8 arrested at Fraser & Broadway homeless shelter sit-in


By deciding to arrest the group of eight, Mayor Robertson made a clear choice, sending a clear message. Robertson is no longer the “End Homelessness” Mayor. Robertson created almost no new social housing during his first term. His one and only significant initiative was opening these emergency shelters, which concluded in this “week of shame” of 200 evictions and eight arrests.

The Broadway and Fraser St shelter was the fourth shelter this week slated for closure by the City and Province. The shelter is the largest of the four, and is widely understood to be the safest for women. The City-owned space will now sit empty for at least the next six months.

A rally was held outside the shelter Friday morning, attended by over 50 shelter supporters. There were speeches by shelter residents and housing advocates. “Some of my friends here are probably going to die if we are forced back to Downtown Eastside SROs,” said one shelter resident.

The evictions were to be complete by 11am, but several dozen residents and advocates occupied the large building. Throughout the day, activists helped residents negotiate with BC housing for better “alternative arrangements.” Activists promised to leave the building only once each shelter resident had secured appropriate alternative arrangements.

Meanwhile a delegation went to Christy Clark’s campaign office, refusing to leave until they met with Premier Clark (see CBC article). Clark sent the Housing Minister Rich Coleman to meet with the delegation. The meeting was sometimes heated, but the feeling of the dozen attendees was that Coleman’s arguments in favour of shelter closures fell apart upon discussion, but he remained extremely stubborn and arrogant. Afterwards, Coleman made nonsensical and rambling comments to the press, as reported by CKNW:

Coleman says everyone has been offered housing, but not everyone has taken it,”Instead of working with us and understanding what the long term plan is, and just working with us on a long term plan, it’s just never enough…And so it’s never enough for them so they want to find something they can hang their hat on every once in awhile to be activists about, and I don’t know why.”

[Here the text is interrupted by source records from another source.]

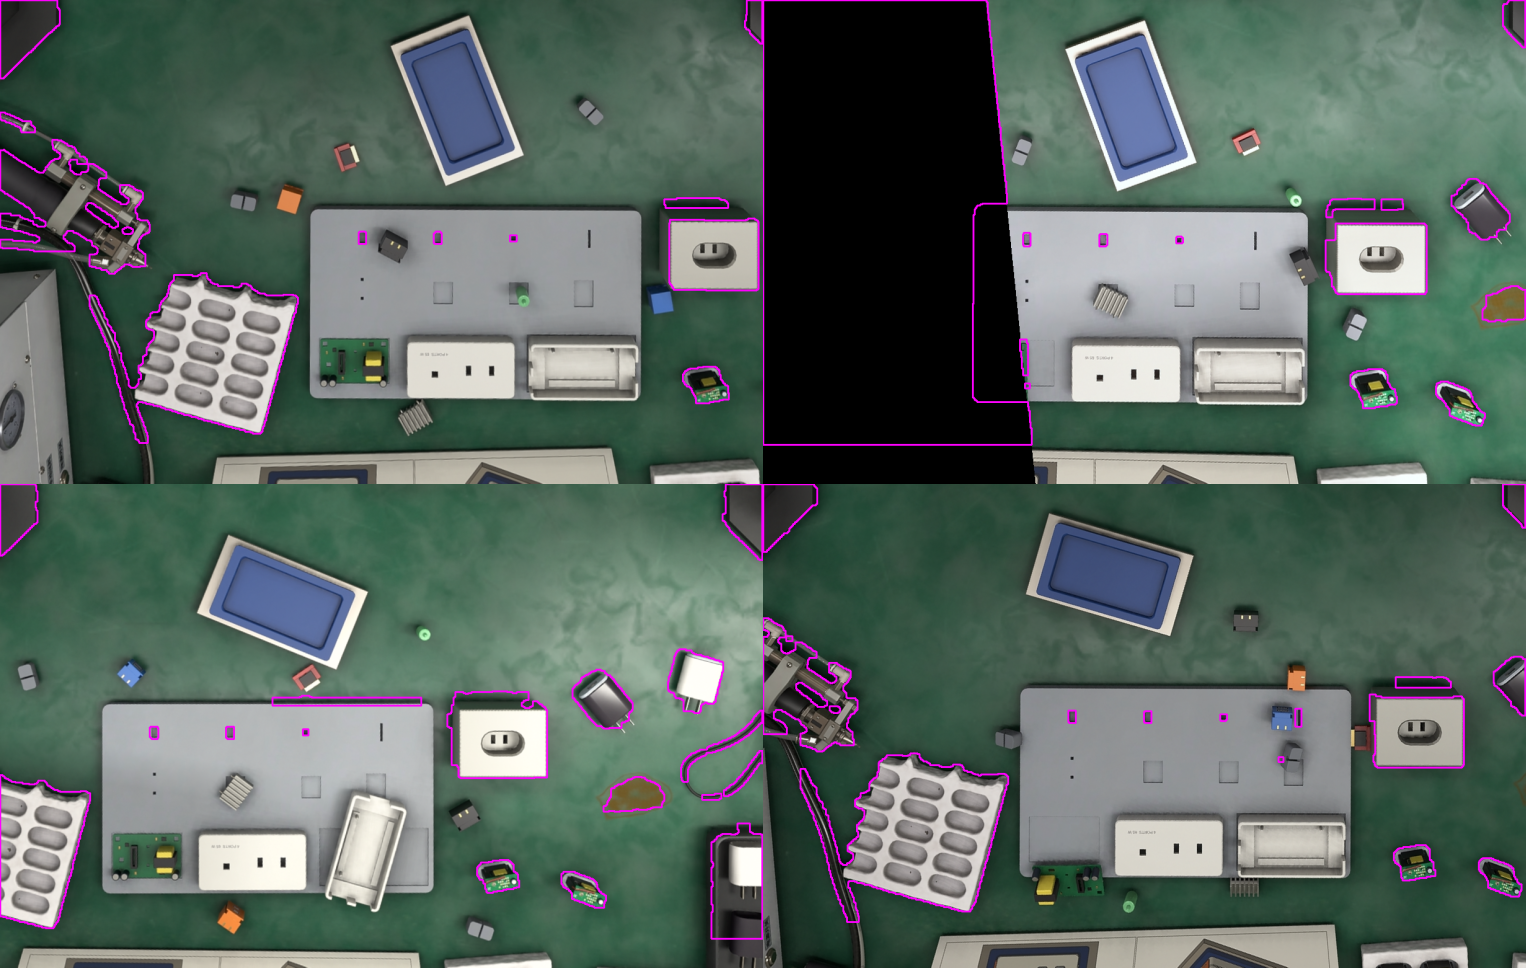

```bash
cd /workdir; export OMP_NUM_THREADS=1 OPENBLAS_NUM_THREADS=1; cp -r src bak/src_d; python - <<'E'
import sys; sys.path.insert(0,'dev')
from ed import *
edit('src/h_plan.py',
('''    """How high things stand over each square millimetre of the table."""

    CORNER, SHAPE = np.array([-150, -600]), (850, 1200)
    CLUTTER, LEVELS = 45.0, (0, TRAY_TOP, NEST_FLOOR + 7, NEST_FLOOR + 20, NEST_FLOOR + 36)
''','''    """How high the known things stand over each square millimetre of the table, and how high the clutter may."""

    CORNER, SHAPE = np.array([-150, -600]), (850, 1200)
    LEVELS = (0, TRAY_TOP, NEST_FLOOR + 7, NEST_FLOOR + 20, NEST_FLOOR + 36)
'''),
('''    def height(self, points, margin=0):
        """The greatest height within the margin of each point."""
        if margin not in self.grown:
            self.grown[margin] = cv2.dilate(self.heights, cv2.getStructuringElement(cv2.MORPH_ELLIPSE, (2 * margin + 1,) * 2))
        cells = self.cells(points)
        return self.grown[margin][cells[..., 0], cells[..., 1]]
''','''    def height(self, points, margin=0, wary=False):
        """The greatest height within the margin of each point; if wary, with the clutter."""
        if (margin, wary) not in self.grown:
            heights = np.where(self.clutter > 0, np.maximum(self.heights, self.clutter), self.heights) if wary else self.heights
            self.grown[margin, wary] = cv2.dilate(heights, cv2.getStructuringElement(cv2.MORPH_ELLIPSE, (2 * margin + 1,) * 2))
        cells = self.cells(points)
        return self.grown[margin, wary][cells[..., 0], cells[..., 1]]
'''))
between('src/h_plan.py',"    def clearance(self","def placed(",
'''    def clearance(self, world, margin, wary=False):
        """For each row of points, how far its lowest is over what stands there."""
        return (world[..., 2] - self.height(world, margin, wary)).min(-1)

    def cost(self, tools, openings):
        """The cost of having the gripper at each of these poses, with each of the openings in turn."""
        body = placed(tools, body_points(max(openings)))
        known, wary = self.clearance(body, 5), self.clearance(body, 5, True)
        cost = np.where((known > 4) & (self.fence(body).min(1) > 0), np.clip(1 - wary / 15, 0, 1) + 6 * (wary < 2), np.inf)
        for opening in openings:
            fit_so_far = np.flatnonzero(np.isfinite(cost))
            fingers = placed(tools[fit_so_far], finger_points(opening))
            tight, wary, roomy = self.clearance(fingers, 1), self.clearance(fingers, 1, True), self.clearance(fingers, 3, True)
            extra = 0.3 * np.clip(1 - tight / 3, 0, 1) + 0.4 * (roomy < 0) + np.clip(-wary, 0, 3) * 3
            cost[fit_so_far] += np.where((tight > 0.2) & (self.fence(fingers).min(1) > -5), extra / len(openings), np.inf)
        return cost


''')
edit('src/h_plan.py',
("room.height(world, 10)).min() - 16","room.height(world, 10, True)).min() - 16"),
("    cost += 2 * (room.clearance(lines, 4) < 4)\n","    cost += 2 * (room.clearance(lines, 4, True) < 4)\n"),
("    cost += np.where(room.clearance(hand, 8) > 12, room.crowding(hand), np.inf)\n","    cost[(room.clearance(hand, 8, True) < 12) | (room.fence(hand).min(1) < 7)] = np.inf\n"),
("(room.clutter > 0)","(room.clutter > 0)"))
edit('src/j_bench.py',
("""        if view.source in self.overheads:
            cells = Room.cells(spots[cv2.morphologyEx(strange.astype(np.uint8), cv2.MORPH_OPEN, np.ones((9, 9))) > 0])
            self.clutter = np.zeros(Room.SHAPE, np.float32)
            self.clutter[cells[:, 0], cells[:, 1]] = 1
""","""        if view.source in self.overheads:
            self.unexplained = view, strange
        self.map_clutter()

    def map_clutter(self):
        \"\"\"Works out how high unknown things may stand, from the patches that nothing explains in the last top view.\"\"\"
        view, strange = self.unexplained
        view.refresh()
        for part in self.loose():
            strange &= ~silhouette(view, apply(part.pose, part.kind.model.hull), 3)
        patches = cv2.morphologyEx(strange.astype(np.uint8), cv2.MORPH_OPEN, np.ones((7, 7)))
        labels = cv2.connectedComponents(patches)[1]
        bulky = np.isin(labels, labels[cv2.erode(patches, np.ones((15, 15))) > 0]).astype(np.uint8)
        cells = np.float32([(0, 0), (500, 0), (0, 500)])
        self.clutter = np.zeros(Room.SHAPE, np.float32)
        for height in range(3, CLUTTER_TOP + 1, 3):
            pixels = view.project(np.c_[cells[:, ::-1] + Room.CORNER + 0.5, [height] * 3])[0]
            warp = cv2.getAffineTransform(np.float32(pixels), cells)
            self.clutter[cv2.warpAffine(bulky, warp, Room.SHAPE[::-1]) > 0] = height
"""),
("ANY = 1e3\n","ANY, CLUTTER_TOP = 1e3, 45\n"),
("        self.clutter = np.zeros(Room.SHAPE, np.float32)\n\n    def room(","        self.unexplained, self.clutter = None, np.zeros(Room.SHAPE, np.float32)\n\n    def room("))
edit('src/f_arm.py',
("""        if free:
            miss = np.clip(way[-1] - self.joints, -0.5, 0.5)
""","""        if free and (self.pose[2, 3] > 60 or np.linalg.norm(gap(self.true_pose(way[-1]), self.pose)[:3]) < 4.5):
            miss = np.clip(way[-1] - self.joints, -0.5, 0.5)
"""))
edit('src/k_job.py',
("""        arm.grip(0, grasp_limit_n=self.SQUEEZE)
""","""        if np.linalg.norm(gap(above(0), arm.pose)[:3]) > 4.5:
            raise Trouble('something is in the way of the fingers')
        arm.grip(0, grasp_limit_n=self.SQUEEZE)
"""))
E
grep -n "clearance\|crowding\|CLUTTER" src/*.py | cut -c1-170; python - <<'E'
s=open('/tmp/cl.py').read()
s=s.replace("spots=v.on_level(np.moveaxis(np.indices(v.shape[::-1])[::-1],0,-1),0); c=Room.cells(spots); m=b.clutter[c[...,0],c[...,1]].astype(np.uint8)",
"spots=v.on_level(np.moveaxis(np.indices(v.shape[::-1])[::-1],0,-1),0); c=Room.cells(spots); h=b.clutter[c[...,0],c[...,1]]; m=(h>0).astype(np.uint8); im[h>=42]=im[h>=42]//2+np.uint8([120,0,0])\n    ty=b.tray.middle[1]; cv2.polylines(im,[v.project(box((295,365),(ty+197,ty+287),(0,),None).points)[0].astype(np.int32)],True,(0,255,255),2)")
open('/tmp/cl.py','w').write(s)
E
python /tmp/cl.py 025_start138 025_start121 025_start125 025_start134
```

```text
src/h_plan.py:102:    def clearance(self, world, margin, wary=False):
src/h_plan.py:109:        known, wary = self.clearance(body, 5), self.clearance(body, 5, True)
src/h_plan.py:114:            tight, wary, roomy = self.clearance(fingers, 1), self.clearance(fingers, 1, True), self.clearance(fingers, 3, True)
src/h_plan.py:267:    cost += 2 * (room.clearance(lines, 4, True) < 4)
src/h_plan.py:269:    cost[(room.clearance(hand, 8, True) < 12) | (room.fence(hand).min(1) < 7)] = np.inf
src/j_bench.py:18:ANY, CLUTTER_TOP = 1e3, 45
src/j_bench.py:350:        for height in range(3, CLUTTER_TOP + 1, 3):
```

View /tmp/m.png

Activist Wendy Pedersen says low barrier shelters are critical to giving people a place to land if housing options don’t work out, “We have a goal and that’s to end homelessness. Until people are not homeless, we’re not going to be happy, and somebody has to keep up the pressure, and that’s our role.”

At 8pm, back at Fraser & Broadway, there remained several dozen people in the shelter, including residents who were committed to keeping the shelter open. The shelter remained filled with the belongings of evicted residents. Police, under orders from City Deputy General Manager Brenda Prosken, told everyone to leave under threat of arrest. The squatters decided that a core group of eight would take a stand to keep the shelter open for all who need it. The group of eight sat in a circle in the middle of the shelter, putting the decision clearly to the City General Manager and Mayor: if you want to shut down this homeless shelter, the fourth in one week, you will have to arrest eight peaceful demonstrators to do so.

The eight were arrested and held in jail overnight in holding cells Main and Cordova. Upon release at 1pm on Saturday, they were greeted by cheering supporters who had set up a jail-solidarity camp

By deciding to arrest the group of eight, Mayor Robertson made a clear choice, sending a clear message. Robertson is no longer the “End Homelessness” Mayor. Robertson created almost no new social housing during his first term. His one and only significant initiative was opening these emergency shelters, which concluded in this “week of shame” of 200 evictions and eight arrests.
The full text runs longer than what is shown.